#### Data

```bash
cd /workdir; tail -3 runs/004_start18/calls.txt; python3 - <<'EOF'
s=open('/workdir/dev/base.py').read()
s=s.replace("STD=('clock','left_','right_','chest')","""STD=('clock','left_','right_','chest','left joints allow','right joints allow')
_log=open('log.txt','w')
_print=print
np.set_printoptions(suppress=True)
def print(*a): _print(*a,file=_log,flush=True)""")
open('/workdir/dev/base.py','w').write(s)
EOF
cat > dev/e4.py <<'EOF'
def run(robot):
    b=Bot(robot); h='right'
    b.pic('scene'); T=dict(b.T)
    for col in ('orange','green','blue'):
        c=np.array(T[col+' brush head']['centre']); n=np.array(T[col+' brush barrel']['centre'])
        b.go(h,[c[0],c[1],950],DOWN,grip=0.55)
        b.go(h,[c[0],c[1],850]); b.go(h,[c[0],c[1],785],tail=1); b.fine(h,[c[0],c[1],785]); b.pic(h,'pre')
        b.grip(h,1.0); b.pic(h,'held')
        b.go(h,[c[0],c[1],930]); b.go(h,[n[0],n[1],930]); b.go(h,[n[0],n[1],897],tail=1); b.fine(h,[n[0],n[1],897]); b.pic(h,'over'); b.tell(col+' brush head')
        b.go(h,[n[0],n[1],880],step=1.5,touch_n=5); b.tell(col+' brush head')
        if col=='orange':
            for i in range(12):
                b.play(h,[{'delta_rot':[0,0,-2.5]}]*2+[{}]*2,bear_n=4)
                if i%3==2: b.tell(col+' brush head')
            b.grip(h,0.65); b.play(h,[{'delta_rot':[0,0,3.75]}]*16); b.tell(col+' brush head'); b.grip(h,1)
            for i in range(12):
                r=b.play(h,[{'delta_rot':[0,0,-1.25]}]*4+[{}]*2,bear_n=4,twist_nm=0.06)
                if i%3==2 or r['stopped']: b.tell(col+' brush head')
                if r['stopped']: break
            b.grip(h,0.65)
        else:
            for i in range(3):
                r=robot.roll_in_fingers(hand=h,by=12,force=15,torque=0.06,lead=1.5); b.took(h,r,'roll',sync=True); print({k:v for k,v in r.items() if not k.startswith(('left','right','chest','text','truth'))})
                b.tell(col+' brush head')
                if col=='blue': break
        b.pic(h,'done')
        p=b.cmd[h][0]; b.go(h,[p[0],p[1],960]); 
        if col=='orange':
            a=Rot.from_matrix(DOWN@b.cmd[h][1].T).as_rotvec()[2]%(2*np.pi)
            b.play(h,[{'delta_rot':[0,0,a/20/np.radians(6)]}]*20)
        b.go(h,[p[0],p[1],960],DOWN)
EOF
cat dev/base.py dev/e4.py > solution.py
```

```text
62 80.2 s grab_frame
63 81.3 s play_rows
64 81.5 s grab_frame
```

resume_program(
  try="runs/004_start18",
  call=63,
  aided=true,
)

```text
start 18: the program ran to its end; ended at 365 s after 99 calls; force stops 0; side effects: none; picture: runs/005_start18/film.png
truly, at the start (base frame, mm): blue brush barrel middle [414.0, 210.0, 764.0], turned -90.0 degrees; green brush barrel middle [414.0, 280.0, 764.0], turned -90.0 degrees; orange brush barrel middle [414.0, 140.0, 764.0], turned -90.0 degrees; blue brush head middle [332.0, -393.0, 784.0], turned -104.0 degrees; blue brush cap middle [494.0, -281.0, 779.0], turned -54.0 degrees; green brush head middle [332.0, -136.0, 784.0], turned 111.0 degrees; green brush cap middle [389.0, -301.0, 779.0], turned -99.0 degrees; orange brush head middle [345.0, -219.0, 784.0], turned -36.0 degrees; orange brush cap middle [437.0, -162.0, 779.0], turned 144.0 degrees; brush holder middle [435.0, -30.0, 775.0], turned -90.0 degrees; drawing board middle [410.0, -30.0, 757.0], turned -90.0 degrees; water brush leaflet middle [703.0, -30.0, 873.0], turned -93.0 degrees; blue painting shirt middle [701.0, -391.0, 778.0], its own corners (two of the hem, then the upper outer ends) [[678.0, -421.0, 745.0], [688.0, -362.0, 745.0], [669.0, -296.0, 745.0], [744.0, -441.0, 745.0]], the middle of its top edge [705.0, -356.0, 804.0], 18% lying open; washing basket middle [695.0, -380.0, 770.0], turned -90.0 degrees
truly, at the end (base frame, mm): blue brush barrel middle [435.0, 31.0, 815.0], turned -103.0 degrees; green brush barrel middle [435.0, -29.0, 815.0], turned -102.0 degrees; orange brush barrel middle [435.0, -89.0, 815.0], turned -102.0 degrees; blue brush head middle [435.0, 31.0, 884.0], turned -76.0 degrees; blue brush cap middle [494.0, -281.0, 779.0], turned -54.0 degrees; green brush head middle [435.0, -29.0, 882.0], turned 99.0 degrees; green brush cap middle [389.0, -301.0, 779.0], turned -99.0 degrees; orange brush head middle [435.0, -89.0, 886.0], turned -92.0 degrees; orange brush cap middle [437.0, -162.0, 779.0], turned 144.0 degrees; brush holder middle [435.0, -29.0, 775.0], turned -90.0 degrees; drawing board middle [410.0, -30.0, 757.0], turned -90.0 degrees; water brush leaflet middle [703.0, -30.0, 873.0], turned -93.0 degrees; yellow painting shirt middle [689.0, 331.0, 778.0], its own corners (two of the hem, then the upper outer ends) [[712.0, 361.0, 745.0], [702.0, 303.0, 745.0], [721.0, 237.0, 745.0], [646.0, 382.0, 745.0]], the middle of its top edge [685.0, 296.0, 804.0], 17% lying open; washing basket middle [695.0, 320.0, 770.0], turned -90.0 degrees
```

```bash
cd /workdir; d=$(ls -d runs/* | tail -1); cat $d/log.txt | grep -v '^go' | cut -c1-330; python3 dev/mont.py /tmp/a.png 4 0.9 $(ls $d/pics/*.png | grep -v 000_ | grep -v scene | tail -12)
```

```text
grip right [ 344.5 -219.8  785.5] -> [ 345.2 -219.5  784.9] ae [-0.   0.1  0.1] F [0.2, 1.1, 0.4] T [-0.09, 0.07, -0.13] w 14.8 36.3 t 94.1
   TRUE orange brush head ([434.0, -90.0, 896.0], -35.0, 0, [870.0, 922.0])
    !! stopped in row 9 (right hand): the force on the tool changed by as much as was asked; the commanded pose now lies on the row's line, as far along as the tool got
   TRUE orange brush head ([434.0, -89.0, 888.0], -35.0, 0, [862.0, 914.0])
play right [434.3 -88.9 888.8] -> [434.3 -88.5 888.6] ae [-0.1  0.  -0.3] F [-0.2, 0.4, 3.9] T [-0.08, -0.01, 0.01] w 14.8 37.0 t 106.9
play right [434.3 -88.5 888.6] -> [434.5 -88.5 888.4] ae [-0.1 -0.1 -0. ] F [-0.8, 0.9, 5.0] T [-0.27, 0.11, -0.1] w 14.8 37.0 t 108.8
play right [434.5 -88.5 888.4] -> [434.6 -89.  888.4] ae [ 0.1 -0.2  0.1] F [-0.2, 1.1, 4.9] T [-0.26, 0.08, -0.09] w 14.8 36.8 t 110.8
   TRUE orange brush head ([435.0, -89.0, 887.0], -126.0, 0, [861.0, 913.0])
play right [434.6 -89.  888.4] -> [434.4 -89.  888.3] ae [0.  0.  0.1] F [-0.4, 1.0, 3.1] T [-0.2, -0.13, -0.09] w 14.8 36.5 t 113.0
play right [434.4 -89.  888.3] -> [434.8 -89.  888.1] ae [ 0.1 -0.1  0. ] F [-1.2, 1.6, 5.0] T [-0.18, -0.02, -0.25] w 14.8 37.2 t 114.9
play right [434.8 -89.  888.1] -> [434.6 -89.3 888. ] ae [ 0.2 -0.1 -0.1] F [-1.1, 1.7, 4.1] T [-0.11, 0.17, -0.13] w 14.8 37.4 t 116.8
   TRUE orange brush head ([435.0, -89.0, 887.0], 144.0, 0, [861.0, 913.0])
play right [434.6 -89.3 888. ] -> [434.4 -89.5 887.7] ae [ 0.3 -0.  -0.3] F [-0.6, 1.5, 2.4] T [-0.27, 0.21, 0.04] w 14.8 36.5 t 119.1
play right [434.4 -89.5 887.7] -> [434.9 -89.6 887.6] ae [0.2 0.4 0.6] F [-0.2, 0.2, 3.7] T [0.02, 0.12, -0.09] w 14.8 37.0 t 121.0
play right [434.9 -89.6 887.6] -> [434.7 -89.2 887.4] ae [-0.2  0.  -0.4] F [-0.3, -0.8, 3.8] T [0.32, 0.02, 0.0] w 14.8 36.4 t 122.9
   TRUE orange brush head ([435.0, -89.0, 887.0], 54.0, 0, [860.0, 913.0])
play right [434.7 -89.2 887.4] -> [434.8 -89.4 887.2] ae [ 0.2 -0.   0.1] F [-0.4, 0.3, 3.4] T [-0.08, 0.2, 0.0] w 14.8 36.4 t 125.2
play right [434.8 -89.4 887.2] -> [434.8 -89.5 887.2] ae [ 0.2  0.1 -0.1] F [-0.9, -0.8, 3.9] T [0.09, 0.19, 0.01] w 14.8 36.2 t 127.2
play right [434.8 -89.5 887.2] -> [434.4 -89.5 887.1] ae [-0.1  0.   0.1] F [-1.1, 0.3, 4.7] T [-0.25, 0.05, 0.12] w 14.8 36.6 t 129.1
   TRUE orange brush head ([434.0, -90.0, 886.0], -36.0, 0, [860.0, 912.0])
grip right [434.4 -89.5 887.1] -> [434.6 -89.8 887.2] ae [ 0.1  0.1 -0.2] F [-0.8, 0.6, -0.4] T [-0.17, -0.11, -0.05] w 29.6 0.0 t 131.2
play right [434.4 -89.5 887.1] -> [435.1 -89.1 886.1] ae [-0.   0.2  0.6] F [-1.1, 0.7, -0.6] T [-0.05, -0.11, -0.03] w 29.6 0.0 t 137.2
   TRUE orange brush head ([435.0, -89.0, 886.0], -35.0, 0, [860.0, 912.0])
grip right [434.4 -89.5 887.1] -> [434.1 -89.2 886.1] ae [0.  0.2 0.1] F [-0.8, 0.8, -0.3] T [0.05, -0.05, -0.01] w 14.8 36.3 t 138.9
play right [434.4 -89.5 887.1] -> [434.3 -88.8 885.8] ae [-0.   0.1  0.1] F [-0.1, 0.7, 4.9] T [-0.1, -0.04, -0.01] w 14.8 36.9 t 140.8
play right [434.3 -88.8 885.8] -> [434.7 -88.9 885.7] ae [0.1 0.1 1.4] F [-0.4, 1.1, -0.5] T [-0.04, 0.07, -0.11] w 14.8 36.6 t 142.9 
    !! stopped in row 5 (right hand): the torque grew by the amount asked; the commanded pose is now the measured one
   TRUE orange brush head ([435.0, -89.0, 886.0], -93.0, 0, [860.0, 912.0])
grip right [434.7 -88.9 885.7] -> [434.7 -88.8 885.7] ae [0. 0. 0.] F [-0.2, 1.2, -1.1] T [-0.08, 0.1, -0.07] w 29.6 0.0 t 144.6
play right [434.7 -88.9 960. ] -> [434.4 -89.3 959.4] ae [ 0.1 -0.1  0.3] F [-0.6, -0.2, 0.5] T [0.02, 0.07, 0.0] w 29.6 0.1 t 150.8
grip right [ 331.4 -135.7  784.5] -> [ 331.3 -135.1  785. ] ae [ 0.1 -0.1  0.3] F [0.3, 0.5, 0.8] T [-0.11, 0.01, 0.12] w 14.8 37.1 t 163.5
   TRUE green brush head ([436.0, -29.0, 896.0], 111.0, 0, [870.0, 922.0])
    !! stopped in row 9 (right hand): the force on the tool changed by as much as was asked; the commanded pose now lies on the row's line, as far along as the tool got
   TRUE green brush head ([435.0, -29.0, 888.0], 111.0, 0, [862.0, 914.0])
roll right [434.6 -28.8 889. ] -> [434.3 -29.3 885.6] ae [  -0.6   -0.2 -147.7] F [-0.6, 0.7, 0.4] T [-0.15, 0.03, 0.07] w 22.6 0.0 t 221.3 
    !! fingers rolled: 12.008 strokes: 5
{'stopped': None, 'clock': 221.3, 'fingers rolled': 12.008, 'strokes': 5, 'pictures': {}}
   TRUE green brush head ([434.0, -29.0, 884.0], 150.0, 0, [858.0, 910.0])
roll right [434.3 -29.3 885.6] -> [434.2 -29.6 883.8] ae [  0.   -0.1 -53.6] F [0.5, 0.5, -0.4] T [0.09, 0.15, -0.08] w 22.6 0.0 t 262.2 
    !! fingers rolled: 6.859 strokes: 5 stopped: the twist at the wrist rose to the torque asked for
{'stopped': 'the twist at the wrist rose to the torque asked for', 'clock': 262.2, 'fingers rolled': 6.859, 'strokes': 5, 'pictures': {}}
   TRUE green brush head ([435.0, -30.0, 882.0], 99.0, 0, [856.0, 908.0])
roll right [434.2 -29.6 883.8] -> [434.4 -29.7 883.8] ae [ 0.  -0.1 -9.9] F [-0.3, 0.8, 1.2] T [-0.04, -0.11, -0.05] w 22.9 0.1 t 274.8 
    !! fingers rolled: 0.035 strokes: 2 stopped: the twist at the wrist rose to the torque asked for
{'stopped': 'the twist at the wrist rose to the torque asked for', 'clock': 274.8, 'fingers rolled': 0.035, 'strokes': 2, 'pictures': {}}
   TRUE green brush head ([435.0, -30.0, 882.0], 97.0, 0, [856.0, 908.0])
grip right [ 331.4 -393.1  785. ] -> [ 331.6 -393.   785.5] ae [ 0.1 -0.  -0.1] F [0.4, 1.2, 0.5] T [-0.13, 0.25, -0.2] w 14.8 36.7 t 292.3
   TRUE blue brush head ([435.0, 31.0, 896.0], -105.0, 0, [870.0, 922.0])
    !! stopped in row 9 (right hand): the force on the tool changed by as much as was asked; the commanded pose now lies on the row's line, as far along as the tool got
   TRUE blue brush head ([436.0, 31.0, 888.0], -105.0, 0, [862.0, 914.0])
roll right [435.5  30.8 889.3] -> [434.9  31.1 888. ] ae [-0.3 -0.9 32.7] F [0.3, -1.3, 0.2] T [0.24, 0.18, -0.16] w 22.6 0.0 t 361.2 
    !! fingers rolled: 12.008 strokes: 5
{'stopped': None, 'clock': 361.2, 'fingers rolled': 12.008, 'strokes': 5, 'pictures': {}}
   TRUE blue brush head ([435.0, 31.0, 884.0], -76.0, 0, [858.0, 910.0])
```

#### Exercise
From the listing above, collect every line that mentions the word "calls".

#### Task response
cd /workdir; tail -3 runs/004_start18/calls.txt; python3 - <<'EOF'
start 18: the program ran to its end; ended at 365 s after 99 calls; force stops 0; side effects: none; picture: runs/005_start18/film.png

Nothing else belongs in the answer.